This work addresses the dynamic allocation of divisible online resources among offline agents, a problem prevalent in online markets, scheduling, and portfolio optimization. It establishes, for the first time, that the water-filling algorithm achieves global minimax optimality—simultaneously in terms of α-regret and competitive ratio—for a broad class of objective functions, including Schur-concave maximization and Schur-convex minimization problems. Remarkably, this optimality holds universally, independent of the specific form of the objective function, the number of agents, or the total resource amount. The key theoretical advance lies in leveraging majorization theory to develop a novel analytical framework for online algorithms, transcending the limitations of traditional primal-dual methods and firmly positioning water-filling as a universal minimax-optimal strategy.

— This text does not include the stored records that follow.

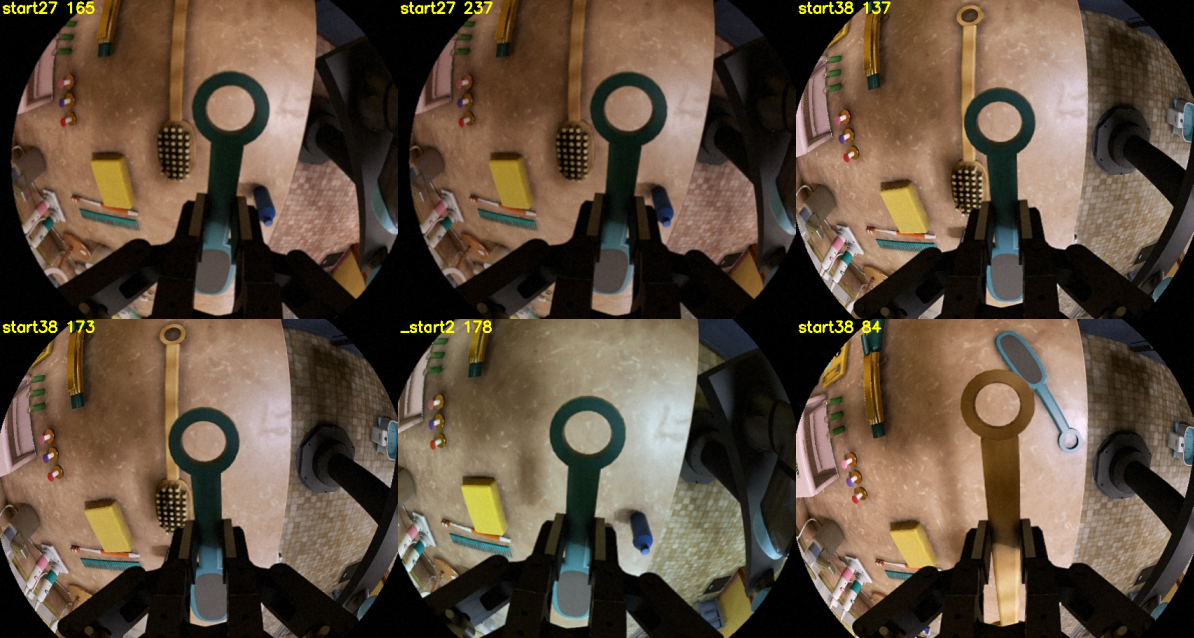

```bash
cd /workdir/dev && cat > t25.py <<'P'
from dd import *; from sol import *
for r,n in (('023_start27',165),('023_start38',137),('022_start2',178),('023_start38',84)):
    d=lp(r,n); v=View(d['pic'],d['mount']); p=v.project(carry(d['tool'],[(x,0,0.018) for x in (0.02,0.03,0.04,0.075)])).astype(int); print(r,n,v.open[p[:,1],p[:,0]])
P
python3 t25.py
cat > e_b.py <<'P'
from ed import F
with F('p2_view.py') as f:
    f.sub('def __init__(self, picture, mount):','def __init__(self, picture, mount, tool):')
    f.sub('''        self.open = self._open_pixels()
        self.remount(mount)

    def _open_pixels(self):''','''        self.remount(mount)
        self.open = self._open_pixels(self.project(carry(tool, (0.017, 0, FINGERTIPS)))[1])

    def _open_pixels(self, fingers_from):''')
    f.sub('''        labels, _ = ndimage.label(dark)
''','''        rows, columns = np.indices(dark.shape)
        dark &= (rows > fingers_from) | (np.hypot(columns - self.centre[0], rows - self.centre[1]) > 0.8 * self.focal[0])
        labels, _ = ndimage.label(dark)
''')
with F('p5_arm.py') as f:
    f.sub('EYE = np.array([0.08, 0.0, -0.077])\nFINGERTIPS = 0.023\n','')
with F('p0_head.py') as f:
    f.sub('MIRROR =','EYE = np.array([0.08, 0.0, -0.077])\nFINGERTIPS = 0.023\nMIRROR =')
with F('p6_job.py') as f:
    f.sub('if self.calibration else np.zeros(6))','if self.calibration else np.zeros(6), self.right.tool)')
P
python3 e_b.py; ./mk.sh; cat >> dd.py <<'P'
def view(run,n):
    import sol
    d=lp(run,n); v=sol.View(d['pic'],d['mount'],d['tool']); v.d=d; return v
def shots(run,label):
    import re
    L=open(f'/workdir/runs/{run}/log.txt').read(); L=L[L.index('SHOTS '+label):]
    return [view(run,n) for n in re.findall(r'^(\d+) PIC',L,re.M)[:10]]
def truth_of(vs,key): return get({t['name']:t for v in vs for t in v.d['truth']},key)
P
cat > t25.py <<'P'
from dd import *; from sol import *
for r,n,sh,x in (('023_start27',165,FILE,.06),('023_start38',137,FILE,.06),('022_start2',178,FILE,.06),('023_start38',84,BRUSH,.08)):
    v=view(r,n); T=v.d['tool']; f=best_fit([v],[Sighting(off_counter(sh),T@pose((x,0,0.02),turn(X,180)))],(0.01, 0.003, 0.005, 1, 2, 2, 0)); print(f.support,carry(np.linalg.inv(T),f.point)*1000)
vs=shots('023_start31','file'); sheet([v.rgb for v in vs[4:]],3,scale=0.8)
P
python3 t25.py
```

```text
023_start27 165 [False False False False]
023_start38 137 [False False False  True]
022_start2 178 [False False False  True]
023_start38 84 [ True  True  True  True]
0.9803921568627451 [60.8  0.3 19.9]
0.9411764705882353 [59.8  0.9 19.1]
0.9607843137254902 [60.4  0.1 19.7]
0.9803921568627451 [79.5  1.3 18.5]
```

Allocation of dynamically-arriving (i.e., online) divisible resources among a set of offline agents is a fundamental problem, with applications to online marketplaces, scheduling, portfolio selection, signal processing, and many other areas. The water-filling algorithm, which allocates an incoming resource to maximize the minimum load of compatible agents, is ubiquitous in many of these applications whenever the underlying objectives prefer more balanced solutions; however, the analysis and guarantees differ across settings. We provide a justification for the widespread use of water-filling by showing that it is a universally minimax optimal policy in a strong sense. Formally, our main result implies that water-filling is minimax optimal for a large class of objectives -- including both Schur-concave maximization and Schur-convex minimization -- under $α$-regret and competitive ratio measures. This optimality holds for every fixed tuple of agents and resource counts. Remarkably, water-filling achieves these guarantees as a myopic policy, remaining entirely agnostic to the objective function, agent count, and resource availability. Our techniques notably depart from the popular primal-dual analysis of online algorithms, and instead develop a novel way to apply the theory of majorization in online settings to achieve universality guarantees.